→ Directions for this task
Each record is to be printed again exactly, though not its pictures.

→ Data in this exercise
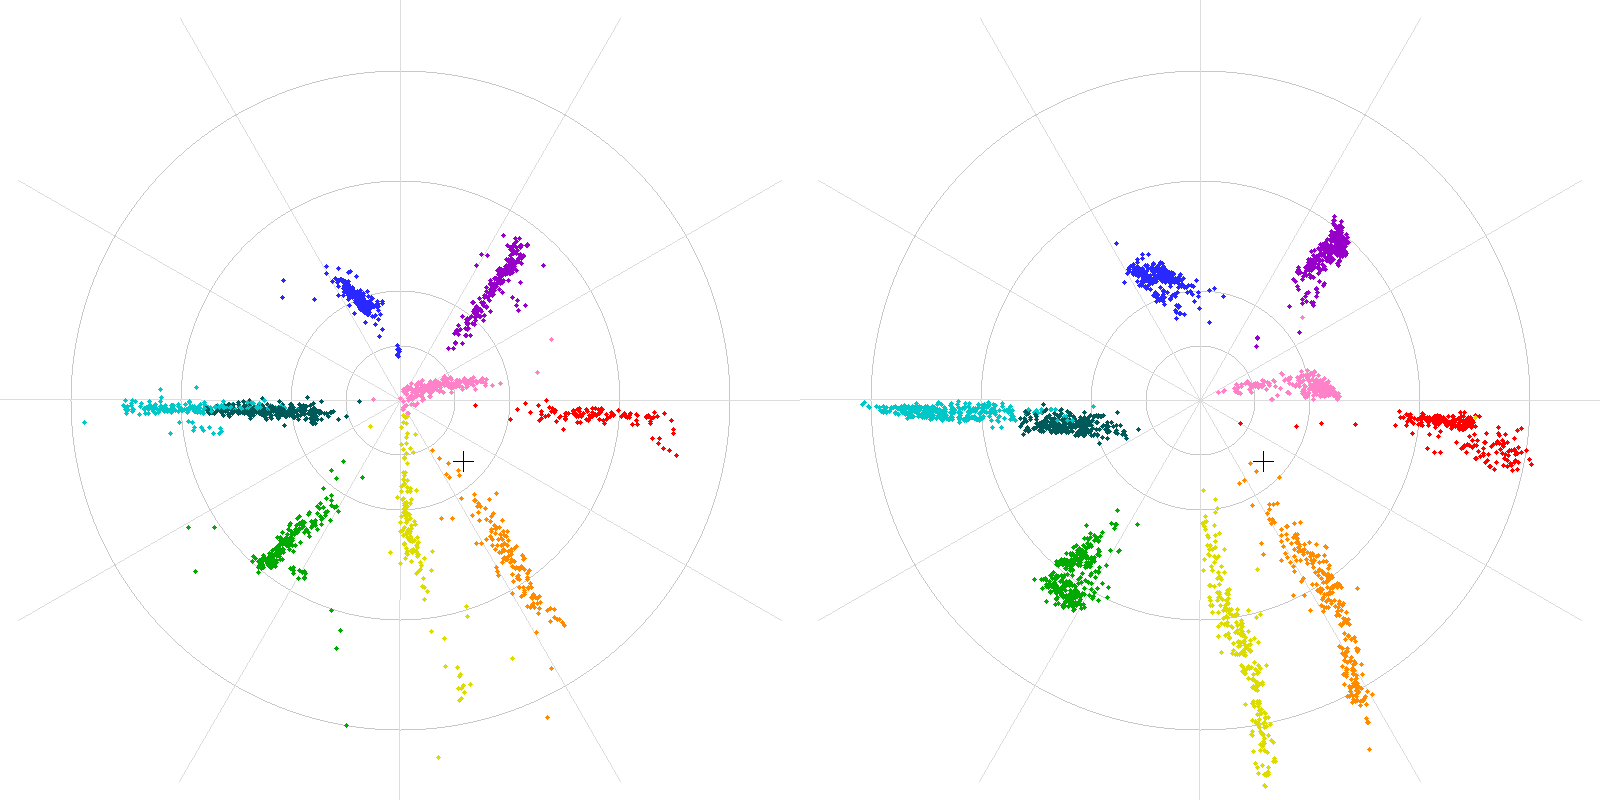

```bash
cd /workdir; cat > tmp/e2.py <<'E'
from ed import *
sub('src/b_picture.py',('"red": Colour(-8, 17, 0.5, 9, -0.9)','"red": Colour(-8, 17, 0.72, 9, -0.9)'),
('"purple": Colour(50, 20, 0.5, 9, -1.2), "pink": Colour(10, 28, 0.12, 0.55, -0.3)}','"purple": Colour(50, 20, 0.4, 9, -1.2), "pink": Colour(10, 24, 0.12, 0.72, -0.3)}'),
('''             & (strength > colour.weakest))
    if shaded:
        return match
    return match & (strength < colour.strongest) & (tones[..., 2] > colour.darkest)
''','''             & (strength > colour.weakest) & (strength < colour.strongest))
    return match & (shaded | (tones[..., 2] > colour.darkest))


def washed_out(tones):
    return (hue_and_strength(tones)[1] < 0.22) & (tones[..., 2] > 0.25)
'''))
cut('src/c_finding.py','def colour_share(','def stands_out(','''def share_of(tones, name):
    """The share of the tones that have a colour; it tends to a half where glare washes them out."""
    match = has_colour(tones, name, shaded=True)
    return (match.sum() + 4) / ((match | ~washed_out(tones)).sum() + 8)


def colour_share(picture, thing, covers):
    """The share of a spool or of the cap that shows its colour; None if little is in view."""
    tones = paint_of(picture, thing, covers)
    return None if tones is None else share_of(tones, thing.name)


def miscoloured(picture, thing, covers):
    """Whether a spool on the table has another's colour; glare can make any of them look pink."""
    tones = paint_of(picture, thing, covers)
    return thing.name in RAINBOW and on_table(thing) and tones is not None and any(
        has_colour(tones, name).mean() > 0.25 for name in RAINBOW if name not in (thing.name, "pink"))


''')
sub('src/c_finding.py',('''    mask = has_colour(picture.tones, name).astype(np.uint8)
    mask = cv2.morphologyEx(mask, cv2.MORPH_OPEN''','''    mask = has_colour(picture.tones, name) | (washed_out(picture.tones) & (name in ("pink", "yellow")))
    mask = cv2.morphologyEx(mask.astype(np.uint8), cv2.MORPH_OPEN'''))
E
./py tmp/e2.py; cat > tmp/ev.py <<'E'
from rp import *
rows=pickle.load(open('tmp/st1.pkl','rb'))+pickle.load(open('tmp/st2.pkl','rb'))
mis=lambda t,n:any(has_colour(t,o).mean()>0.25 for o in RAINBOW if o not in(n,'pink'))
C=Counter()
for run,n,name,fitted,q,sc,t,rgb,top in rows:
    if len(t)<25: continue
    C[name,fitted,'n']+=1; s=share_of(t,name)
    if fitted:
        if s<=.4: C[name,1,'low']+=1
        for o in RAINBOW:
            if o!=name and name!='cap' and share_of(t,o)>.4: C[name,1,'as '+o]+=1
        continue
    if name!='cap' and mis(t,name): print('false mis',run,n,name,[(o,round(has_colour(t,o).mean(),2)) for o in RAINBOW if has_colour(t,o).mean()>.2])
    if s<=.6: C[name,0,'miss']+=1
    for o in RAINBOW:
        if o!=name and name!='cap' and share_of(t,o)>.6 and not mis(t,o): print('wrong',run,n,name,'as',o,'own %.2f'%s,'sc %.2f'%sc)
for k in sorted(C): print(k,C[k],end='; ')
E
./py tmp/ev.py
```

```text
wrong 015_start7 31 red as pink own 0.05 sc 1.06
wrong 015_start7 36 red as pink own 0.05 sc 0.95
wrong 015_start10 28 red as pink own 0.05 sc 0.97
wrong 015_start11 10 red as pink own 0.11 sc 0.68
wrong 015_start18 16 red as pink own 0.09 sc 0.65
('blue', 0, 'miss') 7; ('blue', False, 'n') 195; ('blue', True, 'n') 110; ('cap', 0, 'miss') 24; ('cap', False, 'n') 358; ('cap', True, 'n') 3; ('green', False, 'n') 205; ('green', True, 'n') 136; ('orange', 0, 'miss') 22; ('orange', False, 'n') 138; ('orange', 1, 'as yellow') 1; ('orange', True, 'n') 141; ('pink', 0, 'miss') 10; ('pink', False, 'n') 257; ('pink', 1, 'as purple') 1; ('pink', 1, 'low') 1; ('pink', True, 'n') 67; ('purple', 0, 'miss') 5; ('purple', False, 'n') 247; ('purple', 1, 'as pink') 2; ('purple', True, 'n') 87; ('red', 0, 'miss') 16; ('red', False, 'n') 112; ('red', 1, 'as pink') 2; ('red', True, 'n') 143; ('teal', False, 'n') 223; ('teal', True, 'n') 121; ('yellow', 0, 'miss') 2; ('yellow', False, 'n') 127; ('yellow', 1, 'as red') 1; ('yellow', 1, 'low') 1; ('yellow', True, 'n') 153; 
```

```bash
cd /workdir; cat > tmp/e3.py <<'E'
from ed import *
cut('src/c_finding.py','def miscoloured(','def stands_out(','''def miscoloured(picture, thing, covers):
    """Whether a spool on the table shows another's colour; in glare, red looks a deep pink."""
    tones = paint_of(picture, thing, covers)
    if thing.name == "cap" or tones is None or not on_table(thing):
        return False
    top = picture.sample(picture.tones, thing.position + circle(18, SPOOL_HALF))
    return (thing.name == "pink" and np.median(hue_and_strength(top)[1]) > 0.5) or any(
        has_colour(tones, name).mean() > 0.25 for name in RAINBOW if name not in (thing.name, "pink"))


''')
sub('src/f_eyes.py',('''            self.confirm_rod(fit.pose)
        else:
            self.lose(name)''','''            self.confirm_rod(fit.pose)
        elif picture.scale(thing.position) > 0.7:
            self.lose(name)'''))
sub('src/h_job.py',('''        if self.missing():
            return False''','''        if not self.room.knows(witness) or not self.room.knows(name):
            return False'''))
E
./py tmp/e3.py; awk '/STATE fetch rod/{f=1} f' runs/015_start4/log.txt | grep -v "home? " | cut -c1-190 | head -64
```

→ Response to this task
```bash
cd /workdir; cat > tmp/e2.py <<'E'
from ed import *
sub('src/b_picture.py',('"red": Colour(-8, 17, 0.5, 9, -0.9)','"red": Colour(-8, 17, 0.72, 9, -0.9)'),
('"purple": Colour(50, 20, 0.5, 9, -1.2), "pink": Colour(10, 28, 0.12, 0.55, -0.3)}','"purple": Colour(50, 20, 0.4, 9, -1.2), "pink": Colour(10, 24, 0.12, 0.72, -0.3)}'),
('''             & (strength > colour.weakest))
    if shaded:
        return match
    return match & (strength < colour.strongest) & (tones[..., 2] > colour.darkest)
''','''             & (strength > colour.weakest) & (strength < colour.strongest))
    return match & (shaded | (tones[..., 2] > colour.darkest))


def washed_out(tones):
    return (hue_and_strength(tones)[1] < 0.22) & (tones[..., 2] > 0.25)
'''))
cut('src/c_finding.py','def colour_share(','def stands_out(','''def share_of(tones, name):
    """The share of the tones that have a colour; it tends to a half where glare washes them out."""
    match = has_colour(tones, name, shaded=True)
    return (match.sum() + 4) / ((match | ~washed_out(tones)).sum() + 8)


def colour_share(picture, thing, covers):
    """The share of a spool or of the cap that shows its colour; None if little is in view."""
    tones = paint_of(picture, thing, covers)
    return None if tones is None else share_of(tones, thing.name)


def miscoloured(picture, thing, covers):
    """Whether a spool on the table has another's colour; glare can make any of them look pink."""
    tones = paint_of(picture, thing, covers)
    return thing.name in RAINBOW and on_table(thing) and tones is not None and any(
        has_colour(tones, name).mean() > 0.25 for name in RAINBOW if name not in (thing.name, "pink"))


''')
sub('src/c_finding.py',('''    mask = has_colour(picture.tones, name).astype(np.uint8)
    mask = cv2.morphologyEx(mask, cv2.MORPH_OPEN''','''    mask = has_colour(picture.tones, name) | (washed_out(picture.tones) & (name in ("pink", "yellow")))
    mask = cv2.morphologyEx(mask.astype(np.uint8), cv2.MORPH_OPEN'''))
E
./py tmp/e2.py; cat > tmp/ev.py <<'E'
from rp import *
rows=pickle.load(open('tmp/st1.pkl','rb'))+pickle.load(open('tmp/st2.pkl','rb'))
mis=lambda t,n:any(has_colour(t,o).mean()>0.25 for o in RAINBOW if o not in(n,'pink'))
C=Counter()
for run,n,name,fitted,q,sc,t,rgb,top in rows:
    if len(t)<25: continue
    C[name,fitted,'n']+=1; s=share_of(t,name)
    if fitted:
        if s<=.4: C[name,1,'low']+=1
        for o in RAINBOW:
            if o!=name and name!='cap' and share_of(t,o)>.4: C[name,1,'as '+o]+=1
        continue
    if name!='cap' and mis(t,name): print('false mis',run,n,name,[(o,round(has_colour(t,o).mean(),2)) for o in RAINBOW if has_colour(t,o).mean()>.2])
    if s<=.6: C[name,0,'miss']+=1
    for o in RAINBOW:
        if o!=name and name!='cap' and share_of(t,o)>.6 and not mis(t,o): print('wrong',run,n,name,'as',o,'own %.2f'%s,'sc %.2f'%sc)
for k in sorted(C): print(k,C[k],end='; ')
E
./py tmp/ev.py
```

```text
wrong 015_start7 31 red as pink own 0.05 sc 1.06
wrong 015_start7 36 red as pink own 0.05 sc 0.95
wrong 015_start10 28 red as pink own 0.05 sc 0.97
wrong 015_start11 10 red as pink own 0.11 sc 0.68
wrong 015_start18 16 red as pink own 0.09 sc 0.65
('blue', 0, 'miss') 7; ('blue', False, 'n') 195; ('blue', True, 'n') 110; ('cap', 0, 'miss') 24; ('cap', False, 'n') 358; ('cap', True, 'n') 3; ('green', False, 'n') 205; ('green', True, 'n') 136; ('orange', 0, 'miss') 22; ('orange', False, 'n') 138; ('orange', 1, 'as yellow') 1; ('orange', True, 'n') 141; ('pink', 0, 'miss') 10; ('pink', False, 'n') 257; ('pink', 1, 'as purple') 1; ('pink', 1, 'low') 1; ('pink', True, 'n') 67; ('purple', 0, 'miss') 5; ('purple', False, 'n') 247; ('purple', 1, 'as pink') 2; ('purple', True, 'n') 87; ('red', 0, 'miss') 16; ('red', False, 'n') 112; ('red', 1, 'as pink') 2; ('red', True, 'n') 143; ('teal', False, 'n') 223; ('teal', True, 'n') 121; ('yellow', 0, 'miss') 2; ('yellow', False, 'n') 127; ('yellow', 1, 'as red') 1; ('yellow', 1, 'low') 1; ('yellow', True, 'n') 153; 
```

```bash
cd /workdir; cat > tmp/e3.py <<'E'
from ed import *
cut('src/c_finding.py','def miscoloured(','def stands_out(','''def miscoloured(picture, thing, covers):
    """Whether a spool on the table shows another's colour; in glare, red looks a deep pink."""
    tones = paint_of(picture, thing, covers)
    if thing.name == "cap" or tones is None or not on_table(thing):
        return False
    top = picture.sample(picture.tones, thing.position + circle(18, SPOOL_HALF))
    return (thing.name == "pink" and np.median(hue_and_strength(top)[1]) > 0.5) or any(
        has_colour(tones, name).mean() > 0.25 for name in RAINBOW if name not in (thing.name, "pink"))


''')
sub('src/f_eyes.py',('''            self.confirm_rod(fit.pose)
        else:
            self.lose(name)''','''            self.confirm_rod(fit.pose)
        elif picture.scale(thing.position) > 0.7:
            self.lose(name)'''))
sub('src/h_job.py',('''        if self.missing():
            return False''','''        if not self.room.knows(witness) or not self.room.knows(name):
            return False'''))
E
./py tmp/e3.py; awk '/STATE fetch rod/{f=1} f' runs/015_start4/log.txt | grep -v "home? " | cut -c1-190 | head -64
```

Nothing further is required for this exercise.